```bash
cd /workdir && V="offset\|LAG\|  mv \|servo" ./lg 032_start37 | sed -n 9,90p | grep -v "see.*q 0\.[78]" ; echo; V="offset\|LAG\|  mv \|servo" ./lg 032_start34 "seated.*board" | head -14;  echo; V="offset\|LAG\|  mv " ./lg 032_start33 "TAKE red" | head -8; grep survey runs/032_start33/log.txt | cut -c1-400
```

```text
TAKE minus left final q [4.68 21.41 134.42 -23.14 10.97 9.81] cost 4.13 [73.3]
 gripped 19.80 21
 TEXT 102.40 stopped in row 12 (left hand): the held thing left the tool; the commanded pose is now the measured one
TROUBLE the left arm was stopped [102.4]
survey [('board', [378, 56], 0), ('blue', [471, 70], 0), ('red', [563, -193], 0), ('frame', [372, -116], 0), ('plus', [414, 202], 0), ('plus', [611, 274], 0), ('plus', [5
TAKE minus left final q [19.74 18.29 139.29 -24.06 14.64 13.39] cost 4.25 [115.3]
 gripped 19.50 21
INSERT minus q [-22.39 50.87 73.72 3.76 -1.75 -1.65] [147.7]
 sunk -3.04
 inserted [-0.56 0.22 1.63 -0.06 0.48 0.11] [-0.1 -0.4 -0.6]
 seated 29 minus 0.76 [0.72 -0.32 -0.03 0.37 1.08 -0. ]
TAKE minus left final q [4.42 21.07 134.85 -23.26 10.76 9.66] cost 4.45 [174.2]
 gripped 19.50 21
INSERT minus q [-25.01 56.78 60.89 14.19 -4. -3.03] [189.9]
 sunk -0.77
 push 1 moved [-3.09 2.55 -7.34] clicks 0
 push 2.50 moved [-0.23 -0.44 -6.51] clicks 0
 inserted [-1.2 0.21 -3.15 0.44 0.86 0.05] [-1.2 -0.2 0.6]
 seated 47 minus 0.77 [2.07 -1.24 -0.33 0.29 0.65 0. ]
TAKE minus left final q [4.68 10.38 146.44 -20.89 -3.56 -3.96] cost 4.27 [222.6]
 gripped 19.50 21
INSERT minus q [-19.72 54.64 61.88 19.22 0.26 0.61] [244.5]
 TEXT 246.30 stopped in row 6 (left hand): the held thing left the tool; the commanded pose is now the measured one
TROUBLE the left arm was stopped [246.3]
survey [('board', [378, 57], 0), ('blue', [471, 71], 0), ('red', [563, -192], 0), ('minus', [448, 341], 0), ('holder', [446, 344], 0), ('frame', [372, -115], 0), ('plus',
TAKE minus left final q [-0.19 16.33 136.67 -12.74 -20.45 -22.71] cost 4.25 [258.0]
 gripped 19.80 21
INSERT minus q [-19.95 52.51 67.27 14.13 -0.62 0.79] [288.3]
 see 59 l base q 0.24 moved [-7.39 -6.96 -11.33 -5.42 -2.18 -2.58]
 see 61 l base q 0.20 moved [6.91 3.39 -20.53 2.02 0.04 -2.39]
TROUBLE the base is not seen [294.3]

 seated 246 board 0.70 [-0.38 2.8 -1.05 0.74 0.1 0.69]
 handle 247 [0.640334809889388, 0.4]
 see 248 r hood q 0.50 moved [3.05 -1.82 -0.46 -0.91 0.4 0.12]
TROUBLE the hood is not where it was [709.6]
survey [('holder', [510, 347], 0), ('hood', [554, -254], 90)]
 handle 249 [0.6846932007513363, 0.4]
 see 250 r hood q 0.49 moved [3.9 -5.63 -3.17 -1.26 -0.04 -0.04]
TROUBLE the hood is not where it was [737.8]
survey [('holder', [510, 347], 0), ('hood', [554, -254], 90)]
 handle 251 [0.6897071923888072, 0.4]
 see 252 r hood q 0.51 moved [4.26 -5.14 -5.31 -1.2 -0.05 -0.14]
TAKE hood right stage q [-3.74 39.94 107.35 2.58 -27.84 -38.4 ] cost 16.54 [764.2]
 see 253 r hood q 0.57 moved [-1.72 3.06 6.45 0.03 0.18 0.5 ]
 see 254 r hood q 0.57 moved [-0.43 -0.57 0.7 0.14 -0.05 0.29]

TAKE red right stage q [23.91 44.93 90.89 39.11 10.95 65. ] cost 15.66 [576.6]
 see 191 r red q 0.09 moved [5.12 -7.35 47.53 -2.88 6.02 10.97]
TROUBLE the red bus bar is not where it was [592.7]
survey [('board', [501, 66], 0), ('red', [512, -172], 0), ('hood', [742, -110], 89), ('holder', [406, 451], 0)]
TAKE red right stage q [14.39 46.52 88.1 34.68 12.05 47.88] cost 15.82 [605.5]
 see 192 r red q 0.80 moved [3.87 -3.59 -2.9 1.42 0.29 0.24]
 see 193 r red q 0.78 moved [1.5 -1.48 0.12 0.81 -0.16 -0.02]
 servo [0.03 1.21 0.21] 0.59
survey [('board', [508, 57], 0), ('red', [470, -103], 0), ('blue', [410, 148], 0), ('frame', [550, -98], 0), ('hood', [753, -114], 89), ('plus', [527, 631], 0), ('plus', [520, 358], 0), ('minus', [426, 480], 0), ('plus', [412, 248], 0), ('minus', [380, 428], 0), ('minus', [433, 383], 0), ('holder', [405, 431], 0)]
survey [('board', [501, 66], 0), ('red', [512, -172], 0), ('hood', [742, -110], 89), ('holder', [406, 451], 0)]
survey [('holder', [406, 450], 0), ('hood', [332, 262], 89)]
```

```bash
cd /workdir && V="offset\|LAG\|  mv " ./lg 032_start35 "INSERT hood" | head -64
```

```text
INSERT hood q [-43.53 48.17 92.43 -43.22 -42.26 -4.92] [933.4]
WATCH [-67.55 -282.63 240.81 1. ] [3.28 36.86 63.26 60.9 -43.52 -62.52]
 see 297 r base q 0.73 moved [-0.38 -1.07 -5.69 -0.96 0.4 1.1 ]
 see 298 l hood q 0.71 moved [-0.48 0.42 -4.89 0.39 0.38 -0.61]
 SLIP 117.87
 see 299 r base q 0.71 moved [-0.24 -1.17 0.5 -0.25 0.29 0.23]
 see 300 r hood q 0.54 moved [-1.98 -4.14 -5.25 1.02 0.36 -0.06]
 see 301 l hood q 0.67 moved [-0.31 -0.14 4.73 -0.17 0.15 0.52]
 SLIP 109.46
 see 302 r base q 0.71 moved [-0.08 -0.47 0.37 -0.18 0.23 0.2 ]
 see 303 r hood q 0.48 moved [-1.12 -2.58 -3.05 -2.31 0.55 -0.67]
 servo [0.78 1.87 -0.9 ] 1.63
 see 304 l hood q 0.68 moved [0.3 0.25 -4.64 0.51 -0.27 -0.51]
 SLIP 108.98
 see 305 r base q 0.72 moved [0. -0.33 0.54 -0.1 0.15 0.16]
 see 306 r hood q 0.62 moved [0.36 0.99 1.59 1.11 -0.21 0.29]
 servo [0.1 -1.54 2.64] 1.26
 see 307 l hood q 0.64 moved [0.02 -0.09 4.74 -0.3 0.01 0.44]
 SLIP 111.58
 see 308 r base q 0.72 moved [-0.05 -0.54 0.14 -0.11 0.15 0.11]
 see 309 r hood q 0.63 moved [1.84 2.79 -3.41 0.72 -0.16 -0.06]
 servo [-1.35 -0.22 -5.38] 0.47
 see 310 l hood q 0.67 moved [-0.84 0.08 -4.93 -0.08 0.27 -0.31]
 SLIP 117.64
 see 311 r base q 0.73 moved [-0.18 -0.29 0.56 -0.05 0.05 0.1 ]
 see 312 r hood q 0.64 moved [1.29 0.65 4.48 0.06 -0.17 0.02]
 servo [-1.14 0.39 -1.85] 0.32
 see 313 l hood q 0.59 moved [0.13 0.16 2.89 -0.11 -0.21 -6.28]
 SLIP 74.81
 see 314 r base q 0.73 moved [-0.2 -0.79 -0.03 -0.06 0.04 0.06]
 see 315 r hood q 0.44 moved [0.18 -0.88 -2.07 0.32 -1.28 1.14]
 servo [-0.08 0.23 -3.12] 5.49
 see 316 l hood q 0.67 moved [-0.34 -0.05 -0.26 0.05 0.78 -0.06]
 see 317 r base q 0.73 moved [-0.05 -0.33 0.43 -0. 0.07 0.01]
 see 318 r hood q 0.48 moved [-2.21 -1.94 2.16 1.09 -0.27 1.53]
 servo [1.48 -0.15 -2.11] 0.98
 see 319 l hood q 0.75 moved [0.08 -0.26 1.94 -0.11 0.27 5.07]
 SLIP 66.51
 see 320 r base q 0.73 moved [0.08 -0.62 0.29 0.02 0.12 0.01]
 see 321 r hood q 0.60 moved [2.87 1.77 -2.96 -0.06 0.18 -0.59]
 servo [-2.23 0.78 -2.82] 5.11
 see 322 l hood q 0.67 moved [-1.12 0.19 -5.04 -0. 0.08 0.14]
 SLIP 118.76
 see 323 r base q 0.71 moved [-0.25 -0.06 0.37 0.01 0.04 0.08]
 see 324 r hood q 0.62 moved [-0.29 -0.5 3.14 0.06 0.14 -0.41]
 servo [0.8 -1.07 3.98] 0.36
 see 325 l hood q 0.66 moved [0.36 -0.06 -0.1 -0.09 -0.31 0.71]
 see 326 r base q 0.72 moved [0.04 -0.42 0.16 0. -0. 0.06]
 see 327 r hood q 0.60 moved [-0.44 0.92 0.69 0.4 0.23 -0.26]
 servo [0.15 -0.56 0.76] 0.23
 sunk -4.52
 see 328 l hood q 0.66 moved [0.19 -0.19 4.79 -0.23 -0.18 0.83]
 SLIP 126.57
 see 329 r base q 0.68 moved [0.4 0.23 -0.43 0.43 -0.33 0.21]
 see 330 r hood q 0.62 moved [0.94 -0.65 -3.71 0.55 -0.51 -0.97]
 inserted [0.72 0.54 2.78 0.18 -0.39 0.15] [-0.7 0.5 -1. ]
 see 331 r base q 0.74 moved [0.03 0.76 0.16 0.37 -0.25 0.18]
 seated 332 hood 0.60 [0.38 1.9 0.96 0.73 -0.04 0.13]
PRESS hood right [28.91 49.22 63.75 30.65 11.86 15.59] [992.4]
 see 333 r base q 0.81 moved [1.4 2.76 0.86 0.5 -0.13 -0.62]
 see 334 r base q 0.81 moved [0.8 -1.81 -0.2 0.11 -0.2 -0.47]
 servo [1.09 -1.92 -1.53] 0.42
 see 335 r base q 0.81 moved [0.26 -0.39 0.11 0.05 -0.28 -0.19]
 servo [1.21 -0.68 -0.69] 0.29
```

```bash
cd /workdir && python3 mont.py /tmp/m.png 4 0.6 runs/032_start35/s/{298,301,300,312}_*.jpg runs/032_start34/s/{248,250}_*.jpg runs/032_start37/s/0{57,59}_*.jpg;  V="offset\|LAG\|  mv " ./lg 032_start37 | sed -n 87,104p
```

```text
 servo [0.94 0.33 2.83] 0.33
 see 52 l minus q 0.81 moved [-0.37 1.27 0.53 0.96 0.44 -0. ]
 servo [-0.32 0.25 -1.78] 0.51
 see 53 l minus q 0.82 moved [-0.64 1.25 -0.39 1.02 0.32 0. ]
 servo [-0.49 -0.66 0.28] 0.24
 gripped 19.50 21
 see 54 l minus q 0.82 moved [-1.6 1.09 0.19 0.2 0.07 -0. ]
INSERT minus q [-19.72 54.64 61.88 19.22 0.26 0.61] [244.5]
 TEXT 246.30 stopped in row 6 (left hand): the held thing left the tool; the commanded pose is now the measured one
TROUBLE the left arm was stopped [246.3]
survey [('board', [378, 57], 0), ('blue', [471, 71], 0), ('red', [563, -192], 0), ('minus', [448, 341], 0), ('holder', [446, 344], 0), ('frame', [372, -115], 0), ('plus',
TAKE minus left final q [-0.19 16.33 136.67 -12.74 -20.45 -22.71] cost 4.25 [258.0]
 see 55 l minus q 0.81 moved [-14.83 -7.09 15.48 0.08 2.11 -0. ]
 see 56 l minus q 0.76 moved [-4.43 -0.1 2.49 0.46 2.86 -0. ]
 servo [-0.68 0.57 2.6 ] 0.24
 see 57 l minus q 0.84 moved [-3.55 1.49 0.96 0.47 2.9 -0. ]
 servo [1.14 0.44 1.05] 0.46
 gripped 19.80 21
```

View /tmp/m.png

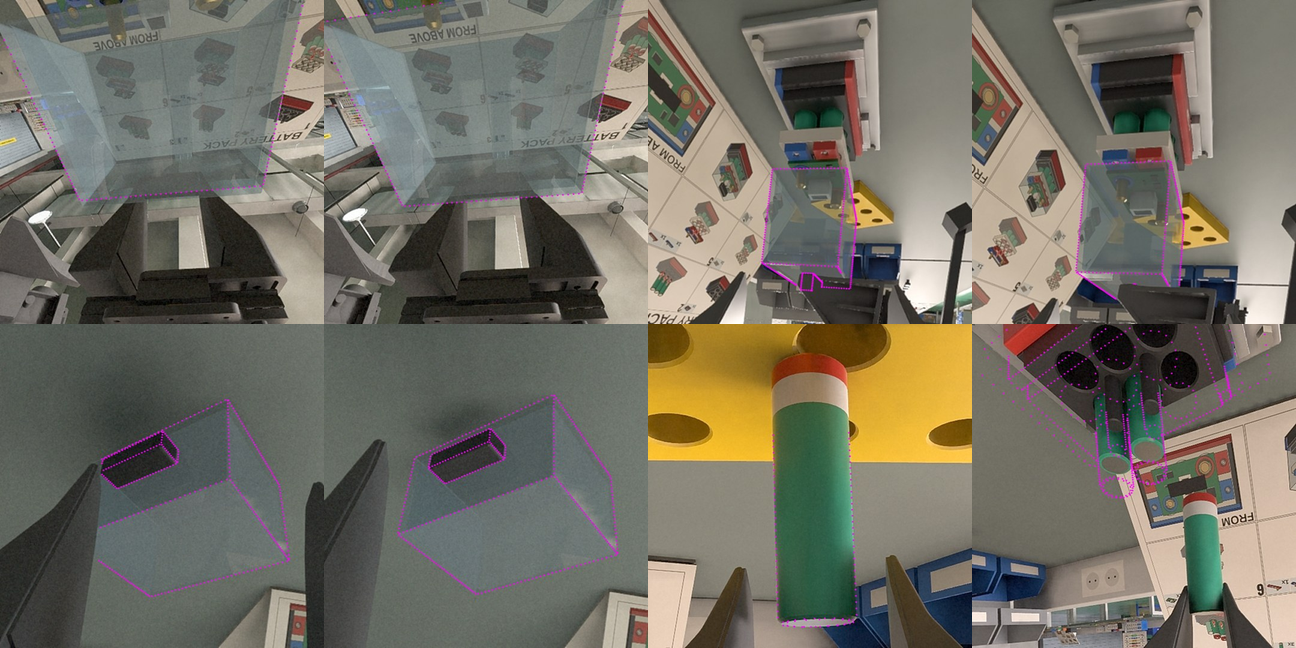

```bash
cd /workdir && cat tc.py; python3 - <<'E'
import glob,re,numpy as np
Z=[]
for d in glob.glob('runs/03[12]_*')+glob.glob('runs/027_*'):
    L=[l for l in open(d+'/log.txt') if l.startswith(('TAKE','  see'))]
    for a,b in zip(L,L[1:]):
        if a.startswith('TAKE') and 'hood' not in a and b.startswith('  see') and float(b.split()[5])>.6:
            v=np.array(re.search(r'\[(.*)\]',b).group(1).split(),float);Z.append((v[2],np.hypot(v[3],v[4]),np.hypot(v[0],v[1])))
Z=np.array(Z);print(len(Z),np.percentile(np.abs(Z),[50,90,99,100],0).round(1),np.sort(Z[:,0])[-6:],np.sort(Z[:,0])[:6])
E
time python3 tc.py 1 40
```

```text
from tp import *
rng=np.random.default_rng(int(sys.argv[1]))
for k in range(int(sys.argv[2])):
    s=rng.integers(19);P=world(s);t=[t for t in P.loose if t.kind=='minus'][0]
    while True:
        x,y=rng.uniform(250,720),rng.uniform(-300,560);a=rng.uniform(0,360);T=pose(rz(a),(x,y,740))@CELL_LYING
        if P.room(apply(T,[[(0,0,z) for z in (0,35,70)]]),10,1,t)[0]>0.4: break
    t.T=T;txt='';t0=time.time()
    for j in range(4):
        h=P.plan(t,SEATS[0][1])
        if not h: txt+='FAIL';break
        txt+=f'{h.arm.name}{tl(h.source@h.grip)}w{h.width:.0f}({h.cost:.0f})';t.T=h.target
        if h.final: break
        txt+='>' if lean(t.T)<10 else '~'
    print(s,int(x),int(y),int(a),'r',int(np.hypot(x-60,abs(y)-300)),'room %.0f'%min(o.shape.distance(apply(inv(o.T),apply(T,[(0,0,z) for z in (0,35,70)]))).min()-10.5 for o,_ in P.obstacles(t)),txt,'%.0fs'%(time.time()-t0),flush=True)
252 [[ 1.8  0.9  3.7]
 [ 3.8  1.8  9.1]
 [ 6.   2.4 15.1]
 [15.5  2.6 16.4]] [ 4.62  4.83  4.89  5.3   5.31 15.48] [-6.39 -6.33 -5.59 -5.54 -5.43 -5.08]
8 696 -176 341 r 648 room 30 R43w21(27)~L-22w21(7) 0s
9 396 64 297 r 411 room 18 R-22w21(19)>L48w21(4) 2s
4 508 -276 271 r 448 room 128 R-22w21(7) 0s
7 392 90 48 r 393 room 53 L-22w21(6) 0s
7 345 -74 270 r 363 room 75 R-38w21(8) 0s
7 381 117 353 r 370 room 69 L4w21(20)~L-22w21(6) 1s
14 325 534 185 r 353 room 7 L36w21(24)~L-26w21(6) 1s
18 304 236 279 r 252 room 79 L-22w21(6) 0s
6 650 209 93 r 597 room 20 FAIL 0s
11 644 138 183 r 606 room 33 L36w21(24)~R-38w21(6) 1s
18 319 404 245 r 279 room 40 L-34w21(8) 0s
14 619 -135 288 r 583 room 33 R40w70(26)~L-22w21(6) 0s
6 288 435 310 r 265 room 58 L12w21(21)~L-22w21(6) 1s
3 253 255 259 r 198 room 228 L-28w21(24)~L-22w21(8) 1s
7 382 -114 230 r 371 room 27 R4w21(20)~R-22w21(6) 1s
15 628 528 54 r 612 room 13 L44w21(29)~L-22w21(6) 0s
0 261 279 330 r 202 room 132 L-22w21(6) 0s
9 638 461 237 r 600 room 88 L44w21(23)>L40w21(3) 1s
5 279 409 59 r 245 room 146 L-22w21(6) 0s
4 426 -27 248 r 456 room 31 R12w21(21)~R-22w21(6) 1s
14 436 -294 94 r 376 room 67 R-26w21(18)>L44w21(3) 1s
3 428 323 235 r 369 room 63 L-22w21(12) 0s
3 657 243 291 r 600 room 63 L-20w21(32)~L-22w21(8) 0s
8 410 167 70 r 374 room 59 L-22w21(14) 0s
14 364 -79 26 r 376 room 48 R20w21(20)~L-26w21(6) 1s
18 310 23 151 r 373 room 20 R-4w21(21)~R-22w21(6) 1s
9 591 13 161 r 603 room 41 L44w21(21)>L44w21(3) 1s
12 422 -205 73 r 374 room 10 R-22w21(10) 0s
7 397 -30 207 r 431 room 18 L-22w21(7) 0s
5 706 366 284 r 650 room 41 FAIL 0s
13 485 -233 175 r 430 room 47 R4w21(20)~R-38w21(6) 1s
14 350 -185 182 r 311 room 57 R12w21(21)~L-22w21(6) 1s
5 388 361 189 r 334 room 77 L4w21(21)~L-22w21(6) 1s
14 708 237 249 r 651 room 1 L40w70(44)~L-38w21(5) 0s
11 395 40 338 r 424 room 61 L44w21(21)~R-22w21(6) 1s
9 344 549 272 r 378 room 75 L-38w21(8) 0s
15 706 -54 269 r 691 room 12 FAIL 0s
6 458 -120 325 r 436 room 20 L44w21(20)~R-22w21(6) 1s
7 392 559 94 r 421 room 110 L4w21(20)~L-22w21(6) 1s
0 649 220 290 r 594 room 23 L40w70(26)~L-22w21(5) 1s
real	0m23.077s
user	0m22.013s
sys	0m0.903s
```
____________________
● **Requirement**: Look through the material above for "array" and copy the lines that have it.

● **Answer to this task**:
            v=np.array(re.search(r'\[(.*)\]',b).group(1).split(),float);Z.append((v[2],np.hypot(v[3],v[4]),np.hypot(v[0],v[1])))
Z=np.array(Z);print(len(Z),np.percentile(np.abs(Z),[50,90,99,100],0).round(1),np.sort(Z[:,0])[-6:],np.sort(Z[:,0])[:6])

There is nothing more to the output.